Let's start with some quick history that everyone knows. The Garth Brooks phenomenon exploded in 1990 with the one-two punch of "The Dance" and "Friends in Low Places."

That was a springboard to the kind of high demand I have rarely seen unfold in the music industry.

By 1992, Garth Brooks had changed country music and was largely responsible for its huge boom in sales and popularity. His live shows had begun selling out at mind-boggling record pace. Those tickets were precious and super difficult to secure.

The venues HAD to get bigger. And if that couldn't work out, then he'd add shows wherever he played, if necessary.

And so it WAS, in 1992, that WBKR launched a campaign to get Garth to come to Roberts Stadium in Evansville.

We commissioned the creation of an enormous banner we draped on the side of a semi that was parked at the stadium and had folks come by and sign it. It became one of the largest "petitions" I have ever seen.

But it wasn't just the banner.

A client let us use a motorhome that we parked on a grassy area on the stadium parking lot and we all broadcast there for a week.

Our then-morning team, Zack Mitchell and the late Nick Weber, spent the night in it.

Mind you, this was a couple of years before we even had the Internet and a good decade and half ahead of any form of social media.

And yet, word got to Garth and he put Roberts Stadium on the docket for 1994. And it was magic time.

I can't remember who his opening act was in '94, but when he returned in 1998, it was his future wife and a country superstar in her own right, Trisha Yearwood.

The night we all went in '98, there was a mix-up regarding the number of meet & greet passes and we were two short. So we drew straws. Since I'd already met Garth, I bowed out.

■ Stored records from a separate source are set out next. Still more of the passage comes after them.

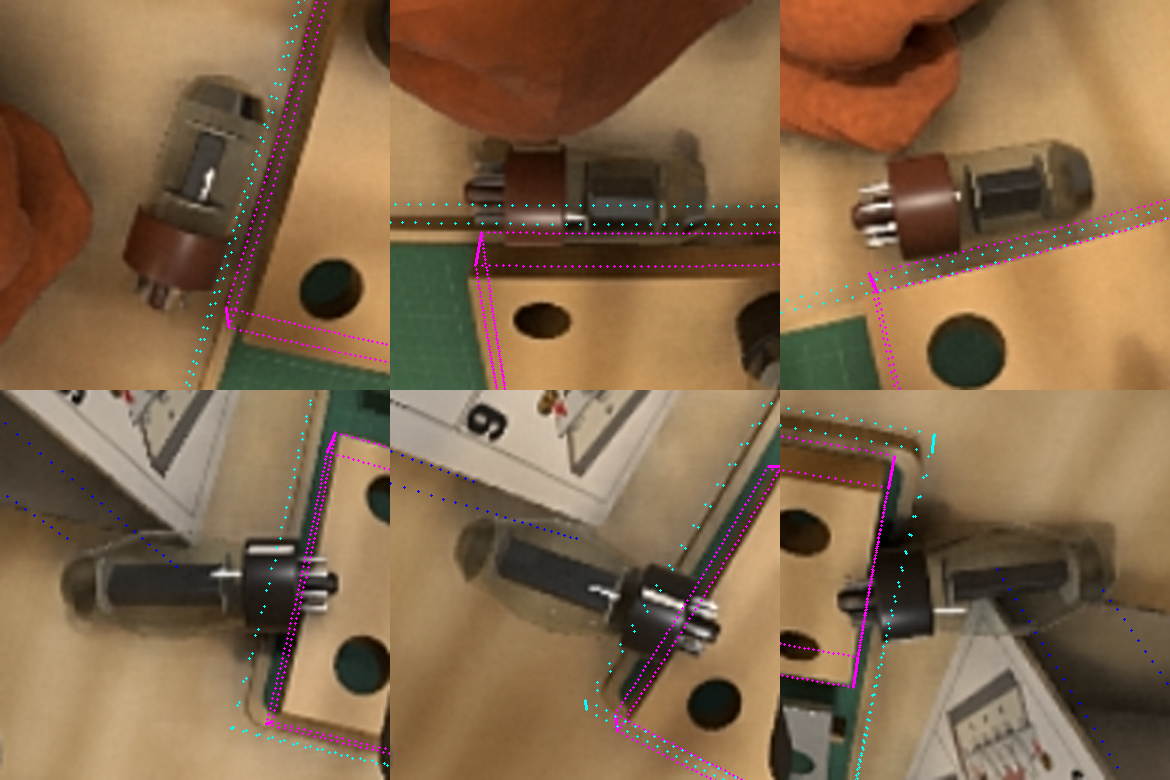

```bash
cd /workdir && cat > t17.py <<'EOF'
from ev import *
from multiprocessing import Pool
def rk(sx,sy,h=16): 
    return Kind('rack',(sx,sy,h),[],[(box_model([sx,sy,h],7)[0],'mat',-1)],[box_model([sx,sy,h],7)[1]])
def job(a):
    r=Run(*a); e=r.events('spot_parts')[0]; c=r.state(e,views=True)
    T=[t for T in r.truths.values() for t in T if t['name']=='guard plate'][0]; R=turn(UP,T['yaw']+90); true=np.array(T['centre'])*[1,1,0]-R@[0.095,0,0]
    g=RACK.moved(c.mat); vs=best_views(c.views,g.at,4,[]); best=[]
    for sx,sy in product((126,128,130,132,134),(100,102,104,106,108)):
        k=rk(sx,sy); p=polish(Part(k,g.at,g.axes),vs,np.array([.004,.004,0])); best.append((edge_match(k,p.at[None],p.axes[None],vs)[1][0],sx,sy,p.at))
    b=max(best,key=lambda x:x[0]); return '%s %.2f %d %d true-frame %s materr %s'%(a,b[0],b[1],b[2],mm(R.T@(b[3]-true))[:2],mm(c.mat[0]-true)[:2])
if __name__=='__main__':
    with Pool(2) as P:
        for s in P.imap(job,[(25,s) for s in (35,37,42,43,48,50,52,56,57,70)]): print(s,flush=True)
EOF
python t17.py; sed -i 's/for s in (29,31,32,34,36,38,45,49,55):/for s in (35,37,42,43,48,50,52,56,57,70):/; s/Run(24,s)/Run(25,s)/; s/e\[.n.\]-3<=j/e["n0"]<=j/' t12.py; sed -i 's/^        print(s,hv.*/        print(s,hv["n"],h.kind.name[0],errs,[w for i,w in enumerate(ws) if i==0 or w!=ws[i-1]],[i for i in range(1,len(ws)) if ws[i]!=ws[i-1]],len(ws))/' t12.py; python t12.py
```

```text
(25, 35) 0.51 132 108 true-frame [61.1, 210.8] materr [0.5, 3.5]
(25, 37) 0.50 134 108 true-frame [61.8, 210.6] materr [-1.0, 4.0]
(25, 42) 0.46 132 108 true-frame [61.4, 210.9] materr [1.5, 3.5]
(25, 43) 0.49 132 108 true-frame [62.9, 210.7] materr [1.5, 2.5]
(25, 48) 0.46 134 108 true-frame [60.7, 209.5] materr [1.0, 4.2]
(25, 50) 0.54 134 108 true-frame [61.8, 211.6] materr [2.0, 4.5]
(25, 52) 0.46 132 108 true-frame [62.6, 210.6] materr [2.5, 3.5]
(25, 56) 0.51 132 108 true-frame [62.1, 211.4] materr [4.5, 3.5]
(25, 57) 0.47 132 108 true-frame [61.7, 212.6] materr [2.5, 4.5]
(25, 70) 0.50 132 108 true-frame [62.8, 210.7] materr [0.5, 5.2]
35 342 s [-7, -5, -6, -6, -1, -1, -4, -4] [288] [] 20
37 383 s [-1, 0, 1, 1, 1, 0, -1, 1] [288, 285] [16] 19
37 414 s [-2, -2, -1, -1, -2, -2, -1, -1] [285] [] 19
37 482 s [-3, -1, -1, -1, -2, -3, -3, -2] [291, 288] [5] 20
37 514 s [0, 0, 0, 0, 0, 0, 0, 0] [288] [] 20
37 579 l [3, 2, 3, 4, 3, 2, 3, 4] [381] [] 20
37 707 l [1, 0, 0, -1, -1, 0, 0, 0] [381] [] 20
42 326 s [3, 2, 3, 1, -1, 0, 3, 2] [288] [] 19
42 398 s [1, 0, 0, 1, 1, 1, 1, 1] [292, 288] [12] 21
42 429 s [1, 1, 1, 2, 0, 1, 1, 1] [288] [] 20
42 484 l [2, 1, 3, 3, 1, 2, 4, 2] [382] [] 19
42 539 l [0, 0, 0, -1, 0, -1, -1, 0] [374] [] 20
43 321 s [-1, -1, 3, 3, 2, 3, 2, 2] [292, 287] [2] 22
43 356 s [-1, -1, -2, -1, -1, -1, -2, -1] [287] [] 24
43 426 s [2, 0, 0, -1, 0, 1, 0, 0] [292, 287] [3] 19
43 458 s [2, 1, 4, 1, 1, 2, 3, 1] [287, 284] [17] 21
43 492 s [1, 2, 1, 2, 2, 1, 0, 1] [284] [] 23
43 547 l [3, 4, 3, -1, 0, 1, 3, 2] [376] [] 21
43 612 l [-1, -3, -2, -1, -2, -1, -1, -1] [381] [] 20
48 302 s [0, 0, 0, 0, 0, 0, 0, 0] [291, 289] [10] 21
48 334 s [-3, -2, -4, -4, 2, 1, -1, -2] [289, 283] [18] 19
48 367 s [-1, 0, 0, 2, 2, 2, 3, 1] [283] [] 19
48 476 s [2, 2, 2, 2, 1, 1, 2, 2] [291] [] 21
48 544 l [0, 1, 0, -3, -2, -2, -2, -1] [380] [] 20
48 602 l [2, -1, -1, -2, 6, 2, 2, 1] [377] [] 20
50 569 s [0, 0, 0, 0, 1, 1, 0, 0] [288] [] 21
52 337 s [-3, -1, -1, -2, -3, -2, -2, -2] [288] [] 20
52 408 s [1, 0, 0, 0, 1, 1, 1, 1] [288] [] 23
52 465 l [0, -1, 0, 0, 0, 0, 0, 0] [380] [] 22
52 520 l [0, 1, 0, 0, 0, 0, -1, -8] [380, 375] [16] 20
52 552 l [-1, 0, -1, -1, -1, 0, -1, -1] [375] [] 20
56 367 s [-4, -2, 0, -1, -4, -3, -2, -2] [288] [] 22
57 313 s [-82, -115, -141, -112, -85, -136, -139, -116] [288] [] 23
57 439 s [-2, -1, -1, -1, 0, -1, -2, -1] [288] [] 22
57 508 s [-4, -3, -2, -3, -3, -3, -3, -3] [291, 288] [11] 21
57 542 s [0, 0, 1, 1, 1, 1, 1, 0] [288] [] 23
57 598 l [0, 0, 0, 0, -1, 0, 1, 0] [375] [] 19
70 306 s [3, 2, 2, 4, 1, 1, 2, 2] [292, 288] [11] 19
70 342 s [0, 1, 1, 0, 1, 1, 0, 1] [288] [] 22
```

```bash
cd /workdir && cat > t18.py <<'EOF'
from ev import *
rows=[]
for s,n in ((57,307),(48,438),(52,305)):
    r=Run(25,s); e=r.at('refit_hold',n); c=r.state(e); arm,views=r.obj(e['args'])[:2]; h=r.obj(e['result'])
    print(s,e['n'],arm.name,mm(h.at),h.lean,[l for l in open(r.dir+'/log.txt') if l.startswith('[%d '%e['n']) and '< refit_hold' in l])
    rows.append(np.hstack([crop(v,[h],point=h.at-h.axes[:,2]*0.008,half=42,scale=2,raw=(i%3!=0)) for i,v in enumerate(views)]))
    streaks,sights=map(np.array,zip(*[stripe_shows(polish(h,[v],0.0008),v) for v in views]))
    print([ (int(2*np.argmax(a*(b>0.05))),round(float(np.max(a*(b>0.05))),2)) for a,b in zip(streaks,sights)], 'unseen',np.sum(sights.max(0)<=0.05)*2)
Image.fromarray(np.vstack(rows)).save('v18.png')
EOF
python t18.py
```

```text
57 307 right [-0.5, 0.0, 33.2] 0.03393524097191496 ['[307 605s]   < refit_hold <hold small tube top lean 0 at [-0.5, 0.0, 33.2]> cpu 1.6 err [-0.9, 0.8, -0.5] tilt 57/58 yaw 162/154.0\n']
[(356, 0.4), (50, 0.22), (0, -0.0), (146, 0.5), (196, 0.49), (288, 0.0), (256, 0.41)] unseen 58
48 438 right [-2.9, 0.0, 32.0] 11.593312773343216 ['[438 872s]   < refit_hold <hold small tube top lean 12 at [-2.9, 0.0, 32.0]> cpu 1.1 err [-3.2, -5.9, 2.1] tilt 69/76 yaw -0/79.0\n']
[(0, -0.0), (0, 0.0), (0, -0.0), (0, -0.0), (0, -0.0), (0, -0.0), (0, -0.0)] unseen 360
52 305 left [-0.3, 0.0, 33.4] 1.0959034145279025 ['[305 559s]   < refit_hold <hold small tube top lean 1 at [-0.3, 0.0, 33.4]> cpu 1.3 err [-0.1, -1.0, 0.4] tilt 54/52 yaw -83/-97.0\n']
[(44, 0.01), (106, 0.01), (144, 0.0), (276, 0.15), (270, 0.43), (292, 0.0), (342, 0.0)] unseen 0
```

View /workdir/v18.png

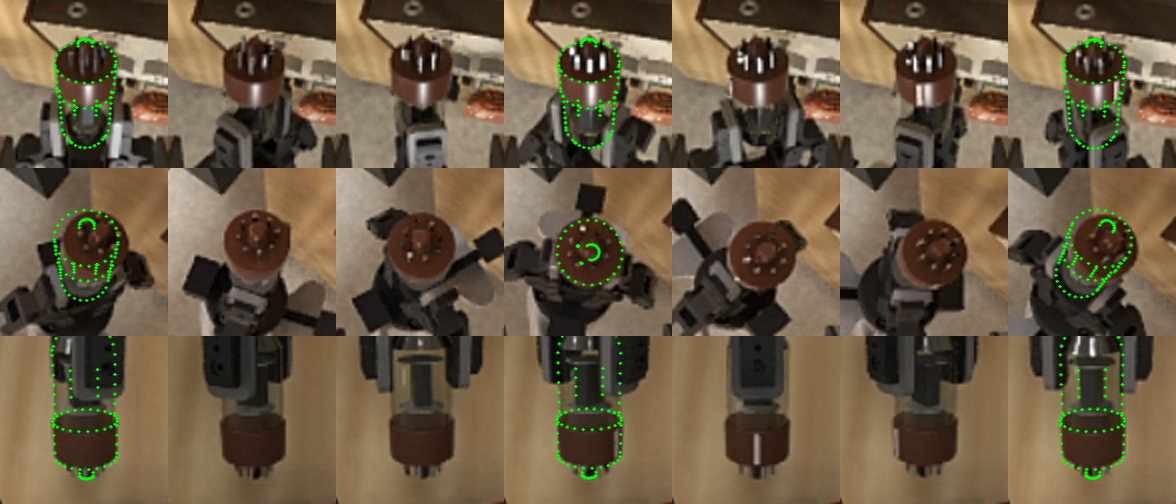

One of our former on-air personalities, Jeanne James, drew a short straw and was unable to go back. So the two of us stood in the hallway waiting for the rest to get finished. While we waited, we ran into and chatted with Garth's then-wife Sandy, who was a blast. And then Trisha's road manager spotted us and asked if we'd like to come visit with her since we didn't get to meet Garth.

It's really one of my all-time favorite experiences meeting a country star. She was sensational and had just performed on the Oscars three nights earlier and talked about it like a kid meeting Santa Claus. Thoroughly charming.

Now, here's the cool part. Jeanne and I returned to our seats just as Nick ran up and told us that Garth heard about the mix-up and told him to come get us. So we got the meet & greet after all.

We've always believed that Garth's 1994 show led him to remember this area and Roberts Stadium again in 1998.

And we'll never let ANYONE tell us any different about the effect we're fairly certain the "Garth Please" campaign had on his decision in '94.